As long-time readers of this blog likely know, I’ve been fascinated by online political campaign ads for some time, especially those that mix popular culture and politics, such as Phil De Vellis’s “Vote Different.” Although many of these ads are straightforward mashups, many others gradually began to use other forms of citation in order to comment on the campaign or the candidates. Now, with the 2012 Presidential campaign (especially the Republican primary) kicking into gear, it will be interesting to see how these strategies evolve. With that in mind, I have become fascinated by the Tim Pawlenty “Courage to Stand” ad that I’ve seen linked all over the left blogosphere.

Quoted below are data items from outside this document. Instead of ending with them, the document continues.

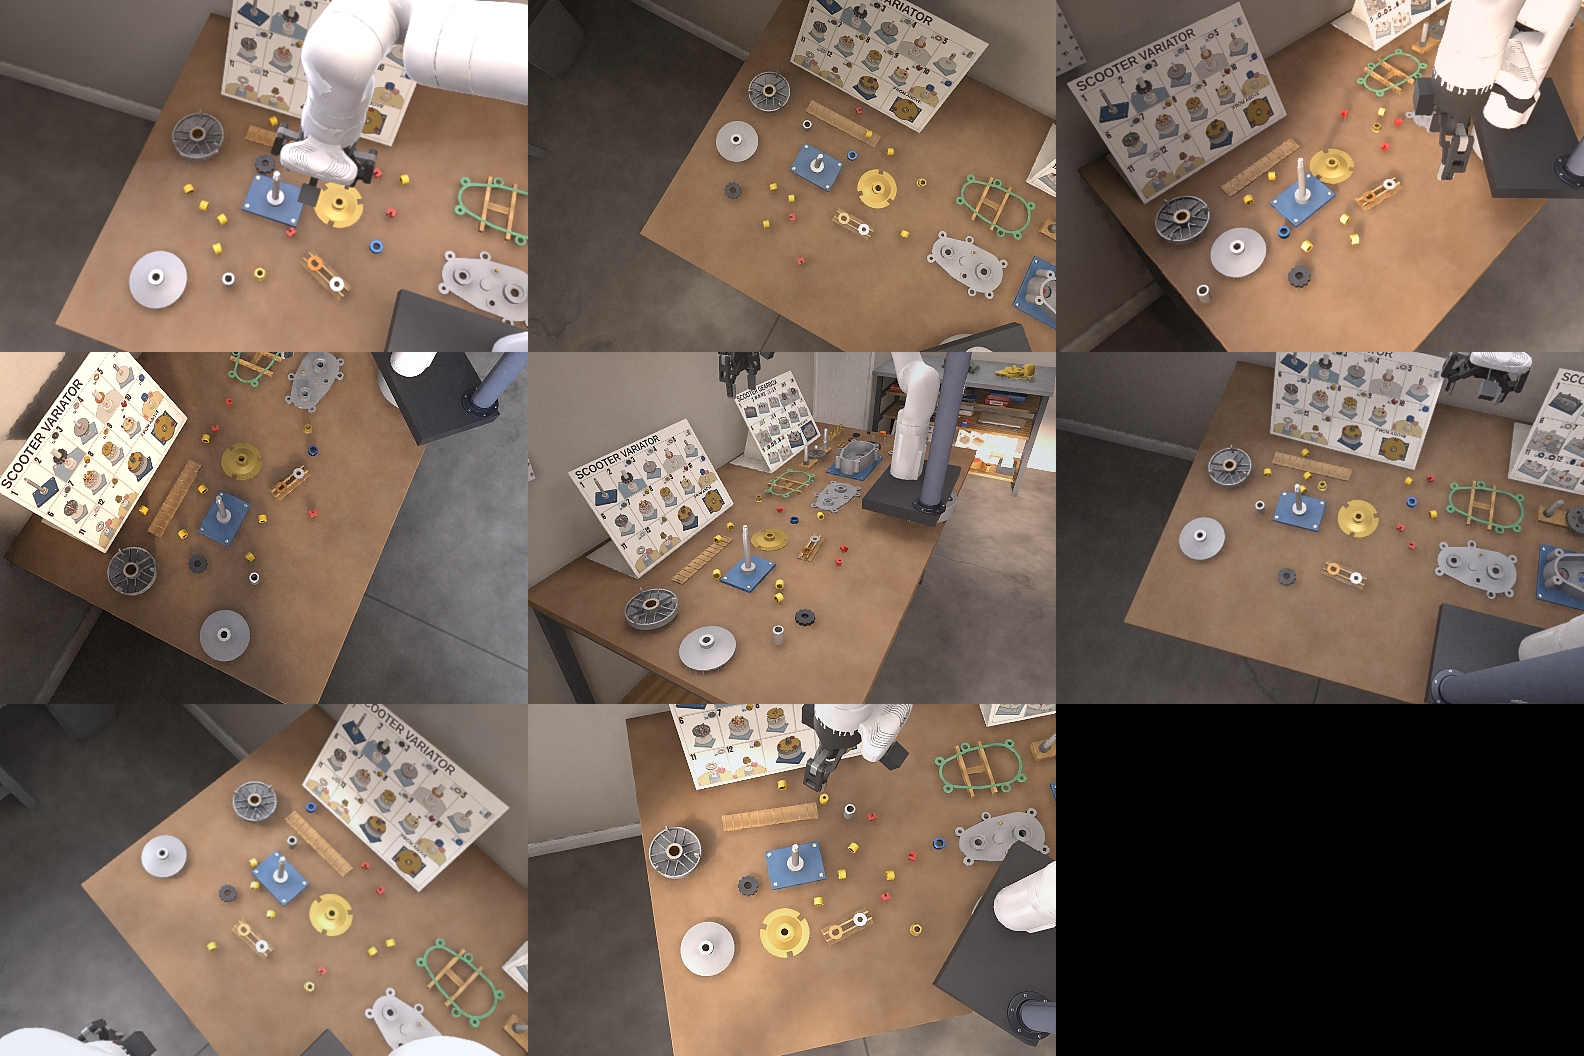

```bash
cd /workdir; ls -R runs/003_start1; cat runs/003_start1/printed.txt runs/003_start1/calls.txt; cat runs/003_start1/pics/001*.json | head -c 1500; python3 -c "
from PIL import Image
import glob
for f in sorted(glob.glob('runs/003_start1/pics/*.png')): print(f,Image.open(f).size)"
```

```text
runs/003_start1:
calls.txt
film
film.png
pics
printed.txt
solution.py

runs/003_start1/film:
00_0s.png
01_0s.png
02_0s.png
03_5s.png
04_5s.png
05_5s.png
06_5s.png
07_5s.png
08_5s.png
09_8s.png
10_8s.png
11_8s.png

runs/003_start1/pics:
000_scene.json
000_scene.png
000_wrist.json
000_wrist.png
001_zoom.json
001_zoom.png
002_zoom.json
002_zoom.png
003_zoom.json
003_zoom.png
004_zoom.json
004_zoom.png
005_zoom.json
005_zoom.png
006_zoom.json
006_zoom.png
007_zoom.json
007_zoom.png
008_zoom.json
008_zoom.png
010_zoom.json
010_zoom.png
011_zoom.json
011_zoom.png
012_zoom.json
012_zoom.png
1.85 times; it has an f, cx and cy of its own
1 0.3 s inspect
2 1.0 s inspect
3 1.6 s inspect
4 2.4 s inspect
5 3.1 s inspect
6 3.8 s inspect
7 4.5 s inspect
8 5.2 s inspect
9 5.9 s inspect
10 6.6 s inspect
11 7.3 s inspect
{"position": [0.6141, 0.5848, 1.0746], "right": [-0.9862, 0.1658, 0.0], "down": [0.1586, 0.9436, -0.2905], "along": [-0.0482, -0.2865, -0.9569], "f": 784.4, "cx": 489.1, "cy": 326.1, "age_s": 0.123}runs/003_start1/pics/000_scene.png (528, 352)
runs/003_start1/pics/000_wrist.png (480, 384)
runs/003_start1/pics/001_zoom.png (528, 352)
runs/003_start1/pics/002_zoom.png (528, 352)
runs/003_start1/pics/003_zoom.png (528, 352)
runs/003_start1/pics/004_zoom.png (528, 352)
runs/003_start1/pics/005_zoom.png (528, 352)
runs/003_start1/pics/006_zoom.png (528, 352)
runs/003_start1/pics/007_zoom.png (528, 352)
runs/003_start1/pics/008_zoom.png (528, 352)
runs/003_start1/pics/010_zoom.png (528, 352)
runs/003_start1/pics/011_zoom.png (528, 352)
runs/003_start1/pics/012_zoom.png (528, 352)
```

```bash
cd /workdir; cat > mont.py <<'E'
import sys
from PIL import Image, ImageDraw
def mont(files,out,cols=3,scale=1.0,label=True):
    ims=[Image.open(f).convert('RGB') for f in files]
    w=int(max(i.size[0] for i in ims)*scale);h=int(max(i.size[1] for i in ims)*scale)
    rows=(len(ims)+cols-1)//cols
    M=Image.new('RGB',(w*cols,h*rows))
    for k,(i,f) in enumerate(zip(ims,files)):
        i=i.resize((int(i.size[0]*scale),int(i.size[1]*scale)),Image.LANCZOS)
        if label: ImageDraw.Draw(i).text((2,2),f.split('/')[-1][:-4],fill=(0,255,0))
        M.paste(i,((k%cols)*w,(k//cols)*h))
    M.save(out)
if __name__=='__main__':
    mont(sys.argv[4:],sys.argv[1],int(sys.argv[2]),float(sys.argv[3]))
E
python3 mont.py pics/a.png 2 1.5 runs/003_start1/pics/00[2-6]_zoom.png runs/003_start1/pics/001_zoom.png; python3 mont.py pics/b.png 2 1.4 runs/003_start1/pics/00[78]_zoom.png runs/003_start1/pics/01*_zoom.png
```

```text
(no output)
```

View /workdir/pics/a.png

Most liberal bloggers, including Digby and Josh Marshall have expressed bemusement at the video’s apparently clumsy or self-aggrandizing use of action film codes (the video plays like a slightly edgier version of Bill Pullman’s speech in Independence Day), a reaction that is tempting given that Pawlenty often comes across as blander than white bread. Digby, in particular, seems to imply that the ad is meant to correct against Pawlenty’s “wimpy” image, while Marshall assumes that the ad is indicative of an over-sized ego. Plus, the ad is kind of corny.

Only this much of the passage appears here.